I produced the folder with my picture ID and the county buzzer I wasn’t supposed to have. They were a little harder to get, but not very much. Anyway he nodded.
“Now I’m waiting on a reason I got anything more to say to you than I said to the girl.”
“Maybe because her father left her mother like your last wife left you,” I said, “and you both want to know why.”
The shovel blade came up very fast and knocked my hat crooked while I was getting under it. I kept going and grasped the handle in both hands and twirled it out of his grip while he was still following through. He sat down in the snow.
I stuck out my hand and he looked at it a moment, breathing heavily, before he took it. He came up more easily than I was braced for. He didn’t weigh a whole lot more than the shovel. I gave it back to him to lean on.
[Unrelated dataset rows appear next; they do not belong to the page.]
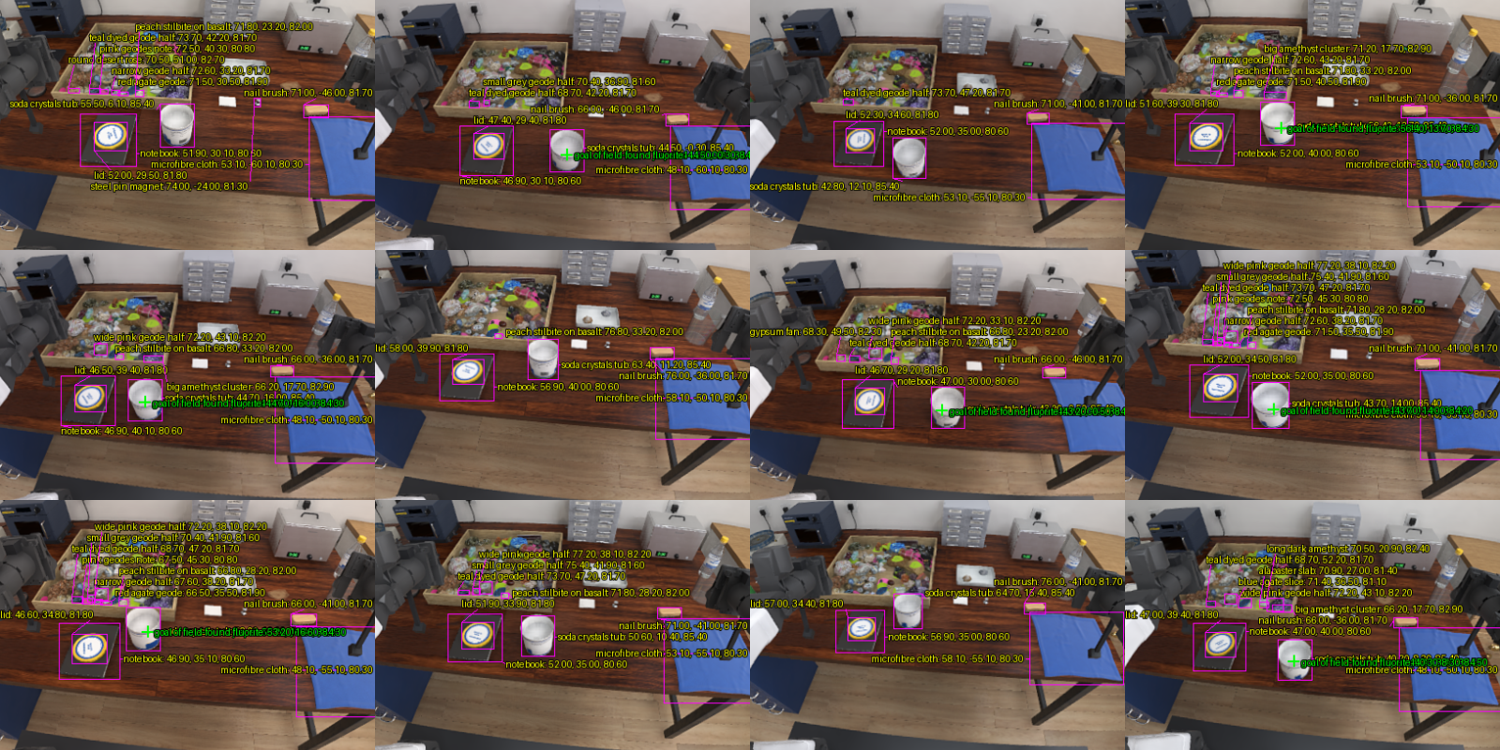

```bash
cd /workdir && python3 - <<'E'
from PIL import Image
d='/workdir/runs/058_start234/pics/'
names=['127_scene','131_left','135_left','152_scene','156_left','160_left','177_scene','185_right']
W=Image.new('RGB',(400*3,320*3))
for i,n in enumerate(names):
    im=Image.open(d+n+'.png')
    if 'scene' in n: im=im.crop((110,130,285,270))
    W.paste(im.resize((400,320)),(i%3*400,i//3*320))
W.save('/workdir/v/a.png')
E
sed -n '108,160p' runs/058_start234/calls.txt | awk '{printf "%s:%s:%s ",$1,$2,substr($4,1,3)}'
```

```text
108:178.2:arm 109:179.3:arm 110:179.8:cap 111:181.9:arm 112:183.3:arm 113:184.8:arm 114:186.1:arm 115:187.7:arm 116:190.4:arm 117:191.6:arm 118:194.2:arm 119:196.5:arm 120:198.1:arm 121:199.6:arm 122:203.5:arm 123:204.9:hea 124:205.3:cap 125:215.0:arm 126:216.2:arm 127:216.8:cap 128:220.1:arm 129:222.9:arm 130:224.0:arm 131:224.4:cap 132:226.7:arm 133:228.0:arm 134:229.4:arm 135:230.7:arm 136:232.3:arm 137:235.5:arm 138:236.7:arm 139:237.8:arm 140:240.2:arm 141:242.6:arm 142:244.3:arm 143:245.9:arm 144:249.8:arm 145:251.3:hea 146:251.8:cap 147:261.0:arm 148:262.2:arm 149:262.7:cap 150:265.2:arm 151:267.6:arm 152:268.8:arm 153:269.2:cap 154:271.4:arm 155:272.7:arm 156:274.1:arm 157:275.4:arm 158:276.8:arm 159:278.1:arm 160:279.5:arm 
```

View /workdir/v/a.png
I said, “My wife left me after three years. For a long time I thought it was my fault.”
“It
was
my fault.”
He was still panting when he turned his back on me and started toward the trailer, using the shovel like a cane. After a moment I followed.
He stood the shovel in the snow next to a set of wooden steps and we climbed them into a living room setup with an orange recliner-rocker gone grimy on the arms and a blue vinyl child’s-size sofa with metallic tape smoothed over the places where the vinyl had split and a new oval rug and a small painted bookcase containing magazines and a few thumb-smeared paperbacks. There were a sink and a two-burner stove with a built-in refrigerator at one end of the trailer and a heavy russet curtain at the other, behind which would be a bed and tub and toilet. The place was old-bachelor neat without pictures or anything to indicate that the man living there was a musician, retired or otherwise.
Except for the marijuana smell that permeated the place like disinfectant in a public restroom.
The air inside felt chillier than outdoors. He took off his hat and coat and hung them on a peg next to the door and kicked a tin furnace set into the wall near the curtain. It cut in with a wheeze and a clatter of bent fan blades.
Without his coat, the architectural effect was lost. He was thin to emaciation. He was several sizes too small tor his colorless shirt and old striped suitpants and the end of his narrow belt turned out, as if he’d had to make a new hole farther in. By contrast, his head with its thinning coil of black hair—it had to be dyed—looked huge. Whatever was killing him hadn’t wasted its way up past his neck. Nor had it affected his balance, or the big Ruger he wore hung on his right hip would have pulled him over when he kicked the furnace. It had a six-inch barrel in a stiff black leather clip and a slick walnut handle with indentations for the fingers and had to have set him back a month’s Social Security.